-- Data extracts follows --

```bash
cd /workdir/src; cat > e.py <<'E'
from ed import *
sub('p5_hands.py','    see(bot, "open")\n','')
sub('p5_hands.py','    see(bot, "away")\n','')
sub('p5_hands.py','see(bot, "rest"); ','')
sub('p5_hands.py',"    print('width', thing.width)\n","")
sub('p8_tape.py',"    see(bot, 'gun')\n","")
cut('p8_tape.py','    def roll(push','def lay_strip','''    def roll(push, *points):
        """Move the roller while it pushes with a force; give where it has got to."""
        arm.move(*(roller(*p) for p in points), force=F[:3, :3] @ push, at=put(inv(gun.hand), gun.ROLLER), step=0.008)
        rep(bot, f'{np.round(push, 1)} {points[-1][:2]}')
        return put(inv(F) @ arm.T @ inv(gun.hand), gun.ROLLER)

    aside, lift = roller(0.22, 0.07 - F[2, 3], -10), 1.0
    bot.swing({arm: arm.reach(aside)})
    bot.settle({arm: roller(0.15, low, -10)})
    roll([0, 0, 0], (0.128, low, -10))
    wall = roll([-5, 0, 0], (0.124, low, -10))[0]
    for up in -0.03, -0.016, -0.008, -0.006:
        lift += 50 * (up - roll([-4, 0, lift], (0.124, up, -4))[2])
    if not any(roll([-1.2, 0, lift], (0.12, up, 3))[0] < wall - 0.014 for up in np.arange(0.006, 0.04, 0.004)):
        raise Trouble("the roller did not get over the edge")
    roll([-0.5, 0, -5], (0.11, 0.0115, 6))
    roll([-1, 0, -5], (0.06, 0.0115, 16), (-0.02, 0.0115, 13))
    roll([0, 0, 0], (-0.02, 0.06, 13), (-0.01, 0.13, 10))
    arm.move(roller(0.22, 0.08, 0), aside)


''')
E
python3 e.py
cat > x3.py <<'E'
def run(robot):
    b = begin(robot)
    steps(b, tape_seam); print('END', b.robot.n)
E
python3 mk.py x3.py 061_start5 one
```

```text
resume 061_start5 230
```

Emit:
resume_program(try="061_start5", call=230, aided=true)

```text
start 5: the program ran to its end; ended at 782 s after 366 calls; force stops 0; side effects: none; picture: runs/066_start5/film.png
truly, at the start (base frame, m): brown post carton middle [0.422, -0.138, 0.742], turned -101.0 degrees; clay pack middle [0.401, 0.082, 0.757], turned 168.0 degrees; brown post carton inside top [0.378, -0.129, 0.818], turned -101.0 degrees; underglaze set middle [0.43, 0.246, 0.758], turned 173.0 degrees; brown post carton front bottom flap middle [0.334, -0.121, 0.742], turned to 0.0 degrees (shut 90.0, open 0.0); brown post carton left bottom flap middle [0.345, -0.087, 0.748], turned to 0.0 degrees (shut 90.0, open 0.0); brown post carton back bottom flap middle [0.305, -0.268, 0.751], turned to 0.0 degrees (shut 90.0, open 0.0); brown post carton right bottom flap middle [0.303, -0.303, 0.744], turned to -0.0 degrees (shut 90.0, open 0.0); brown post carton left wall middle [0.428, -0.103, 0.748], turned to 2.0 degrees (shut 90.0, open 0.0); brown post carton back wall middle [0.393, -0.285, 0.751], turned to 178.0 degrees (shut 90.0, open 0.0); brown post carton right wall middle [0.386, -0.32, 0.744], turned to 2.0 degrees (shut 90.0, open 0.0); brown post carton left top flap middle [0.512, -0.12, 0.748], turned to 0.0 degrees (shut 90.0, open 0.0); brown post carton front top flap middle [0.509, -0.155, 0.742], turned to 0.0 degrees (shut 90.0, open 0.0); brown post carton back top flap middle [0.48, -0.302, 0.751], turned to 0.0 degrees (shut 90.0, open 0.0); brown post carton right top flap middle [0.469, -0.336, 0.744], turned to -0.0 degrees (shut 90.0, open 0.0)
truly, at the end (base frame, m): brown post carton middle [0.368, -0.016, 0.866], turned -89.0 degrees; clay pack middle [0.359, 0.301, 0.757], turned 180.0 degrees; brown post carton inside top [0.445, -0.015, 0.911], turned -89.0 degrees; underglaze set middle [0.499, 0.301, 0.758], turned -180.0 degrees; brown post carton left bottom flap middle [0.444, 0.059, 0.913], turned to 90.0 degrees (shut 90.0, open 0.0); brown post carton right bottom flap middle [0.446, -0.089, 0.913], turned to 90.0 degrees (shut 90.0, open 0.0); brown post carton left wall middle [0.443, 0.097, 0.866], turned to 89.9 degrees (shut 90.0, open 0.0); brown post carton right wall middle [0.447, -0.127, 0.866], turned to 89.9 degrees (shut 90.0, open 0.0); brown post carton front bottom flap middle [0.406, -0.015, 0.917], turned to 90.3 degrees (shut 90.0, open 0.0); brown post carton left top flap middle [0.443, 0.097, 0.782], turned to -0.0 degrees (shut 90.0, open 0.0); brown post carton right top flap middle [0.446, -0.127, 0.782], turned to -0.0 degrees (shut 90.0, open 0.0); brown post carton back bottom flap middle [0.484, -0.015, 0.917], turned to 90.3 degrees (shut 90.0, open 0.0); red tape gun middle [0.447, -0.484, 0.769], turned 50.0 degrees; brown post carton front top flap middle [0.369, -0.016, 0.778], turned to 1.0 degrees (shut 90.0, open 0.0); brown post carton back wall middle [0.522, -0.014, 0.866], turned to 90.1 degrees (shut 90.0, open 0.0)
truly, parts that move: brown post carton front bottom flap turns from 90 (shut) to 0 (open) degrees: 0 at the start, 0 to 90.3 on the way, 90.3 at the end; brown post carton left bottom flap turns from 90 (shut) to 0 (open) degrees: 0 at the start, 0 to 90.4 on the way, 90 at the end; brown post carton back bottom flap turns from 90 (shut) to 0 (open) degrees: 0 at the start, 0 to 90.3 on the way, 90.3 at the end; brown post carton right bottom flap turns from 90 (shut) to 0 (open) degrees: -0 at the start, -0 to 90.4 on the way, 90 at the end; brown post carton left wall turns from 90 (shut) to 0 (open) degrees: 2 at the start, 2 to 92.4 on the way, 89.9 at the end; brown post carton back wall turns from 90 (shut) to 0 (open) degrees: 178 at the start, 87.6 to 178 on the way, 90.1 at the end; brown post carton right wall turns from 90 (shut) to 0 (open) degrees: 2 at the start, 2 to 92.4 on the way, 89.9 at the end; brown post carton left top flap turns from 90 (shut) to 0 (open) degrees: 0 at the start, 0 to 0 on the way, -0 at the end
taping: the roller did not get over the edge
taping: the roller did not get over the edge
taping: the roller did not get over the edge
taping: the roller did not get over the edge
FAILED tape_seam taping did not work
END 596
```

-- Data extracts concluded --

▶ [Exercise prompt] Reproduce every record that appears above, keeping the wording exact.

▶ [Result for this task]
```bash
cd /workdir/src; cat > e.py <<'E'
from ed import *
sub('p5_hands.py','    see(bot, "open")\n','')
sub('p5_hands.py','    see(bot, "away")\n','')
sub('p5_hands.py','see(bot, "rest"); ','')
sub('p5_hands.py',"    print('width', thing.width)\n","")
sub('p8_tape.py',"    see(bot, 'gun')\n","")
cut('p8_tape.py','    def roll(push','def lay_strip','''    def roll(push, *points):
        """Move the roller while it pushes with a force; give where it has got to."""
        arm.move(*(roller(*p) for p in points), force=F[:3, :3] @ push, at=put(inv(gun.hand), gun.ROLLER), step=0.008)
        rep(bot, f'{np.round(push, 1)} {points[-1][:2]}')
        return put(inv(F) @ arm.T @ inv(gun.hand), gun.ROLLER)

    aside, lift = roller(0.22, 0.07 - F[2, 3], -10), 1.0
    bot.swing({arm: arm.reach(aside)})
    bot.settle({arm: roller(0.15, low, -10)})
    roll([0, 0, 0], (0.128, low, -10))
    wall = roll([-5, 0, 0], (0.124, low, -10))[0]
    for up in -0.03, -0.016, -0.008, -0.006:
        lift += 50 * (up - roll([-4, 0, lift], (0.124, up, -4))[2])
    if not any(roll([-1.2, 0, lift], (0.12, up, 3))[0] < wall - 0.014 for up in np.arange(0.006, 0.04, 0.004)):
        raise Trouble("the roller did not get over the edge")
    roll([-0.5, 0, -5], (0.11, 0.0115, 6))
    roll([-1, 0, -5], (0.06, 0.0115, 16), (-0.02, 0.0115, 13))
    roll([0, 0, 0], (-0.02, 0.06, 13), (-0.01, 0.13, 10))
    arm.move(roller(0.22, 0.08, 0), aside)


''')
E
python3 e.py
cat > x3.py <<'E'
def run(robot):
    b = begin(robot)
    steps(b, tape_seam); print('END', b.robot.n)
E
python3 mk.py x3.py 061_start5 one
```

```text
resume 061_start5 230
```

Emit:
resume_program(try="061_start5", call=230, aided=true)

```text
start 5: the program ran to its end; ended at 782 s after 366 calls; force stops 0; side effects: none; picture: runs/066_start5/film.png
truly, at the start (base frame, m): brown post carton middle [0.422, -0.138, 0.742], turned -101.0 degrees; clay pack middle [0.401, 0.082, 0.757], turned 168.0 degrees; brown post carton inside top [0.378, -0.129, 0.818], turned -101.0 degrees; underglaze set middle [0.43, 0.246, 0.758], turned 173.0 degrees; brown post carton front bottom flap middle [0.334, -0.121, 0.742], turned to 0.0 degrees (shut 90.0, open 0.0); brown post carton left bottom flap middle [0.345, -0.087, 0.748], turned to 0.0 degrees (shut 90.0, open 0.0); brown post carton back bottom flap middle [0.305, -0.268, 0.751], turned to 0.0 degrees (shut 90.0, open 0.0); brown post carton right bottom flap middle [0.303, -0.303, 0.744], turned to -0.0 degrees (shut 90.0, open 0.0); brown post carton left wall middle [0.428, -0.103, 0.748], turned to 2.0 degrees (shut 90.0, open 0.0); brown post carton back wall middle [0.393, -0.285, 0.751], turned to 178.0 degrees (shut 90.0, open 0.0); brown post carton right wall middle [0.386, -0.32, 0.744], turned to 2.0 degrees (shut 90.0, open 0.0); brown post carton left top flap middle [0.512, -0.12, 0.748], turned to 0.0 degrees (shut 90.0, open 0.0); brown post carton front top flap middle [0.509, -0.155, 0.742], turned to 0.0 degrees (shut 90.0, open 0.0); brown post carton back top flap middle [0.48, -0.302, 0.751], turned to 0.0 degrees (shut 90.0, open 0.0); brown post carton right top flap middle [0.469, -0.336, 0.744], turned to -0.0 degrees (shut 90.0, open 0.0)
truly, at the end (base frame, m): brown post carton middle [0.368, -0.016, 0.866], turned -89.0 degrees; clay pack middle [0.359, 0.301, 0.757], turned 180.0 degrees; brown post carton inside top [0.445, -0.015, 0.911], turned -89.0 degrees; underglaze set middle [0.499, 0.301, 0.758], turned -180.0 degrees; brown post carton left bottom flap middle [0.444, 0.059, 0.913], turned to 90.0 degrees (shut 90.0, open 0.0); brown post carton right bottom flap middle [0.446, -0.089, 0.913], turned to 90.0 degrees (shut 90.0, open 0.0); brown post carton left wall middle [0.443, 0.097, 0.866], turned to 89.9 degrees (shut 90.0, open 0.0); brown post carton right wall middle [0.447, -0.127, 0.866], turned to 89.9 degrees (shut 90.0, open 0.0); brown post carton front bottom flap middle [0.406, -0.015, 0.917], turned to 90.3 degrees (shut 90.0, open 0.0); brown post carton left top flap middle [0.443, 0.097, 0.782], turned to -0.0 degrees (shut 90.0, open 0.0); brown post carton right top flap middle [0.446, -0.127, 0.782], turned to -0.0 degrees (shut 90.0, open 0.0); brown post carton back bottom flap middle [0.484, -0.015, 0.917], turned to 90.3 degrees (shut 90.0, open 0.0); red tape gun middle [0.447, -0.484, 0.769], turned 50.0 degrees; brown post carton front top flap middle [0.369, -0.016, 0.778], turned to 1.0 degrees (shut 90.0, open 0.0); brown post carton back wall middle [0.522, -0.014, 0.866], turned to 90.1 degrees (shut 90.0, open 0.0)
truly, parts that move: brown post carton front bottom flap turns from 90 (shut) to 0 (open) degrees: 0 at the start, 0 to 90.3 on the way, 90.3 at the end; brown post carton left bottom flap turns from 90 (shut) to 0 (open) degrees: 0 at the start, 0 to 90.4 on the way, 90 at the end; brown post carton back bottom flap turns from 90 (shut) to 0 (open) degrees: 0 at the start, 0 to 90.3 on the way, 90.3 at the end; brown post carton right bottom flap turns from 90 (shut) to 0 (open) degrees: -0 at the start, -0 to 90.4 on the way, 90 at the end; brown post carton left wall turns from 90 (shut) to 0 (open) degrees: 2 at the start, 2 to 92.4 on the way, 89.9 at the end; brown post carton back wall turns from 90 (shut) to 0 (open) degrees: 178 at the start, 87.6 to 178 on the way, 90.1 at the end; brown post carton right wall turns from 90 (shut) to 0 (open) degrees: 2 at the start, 2 to 92.4 on the way, 89.9 at the end; brown post carton left top flap turns from 90 (shut) to 0 (open) degrees: 0 at the start, 0 to 0 on the way, -0 at the end
taping: the roller did not get over the edge
taping: the roller did not get over the edge
taping: the roller did not get over the edge
taping: the roller did not get over the edge
FAILED tape_seam taping did not work
END 596
```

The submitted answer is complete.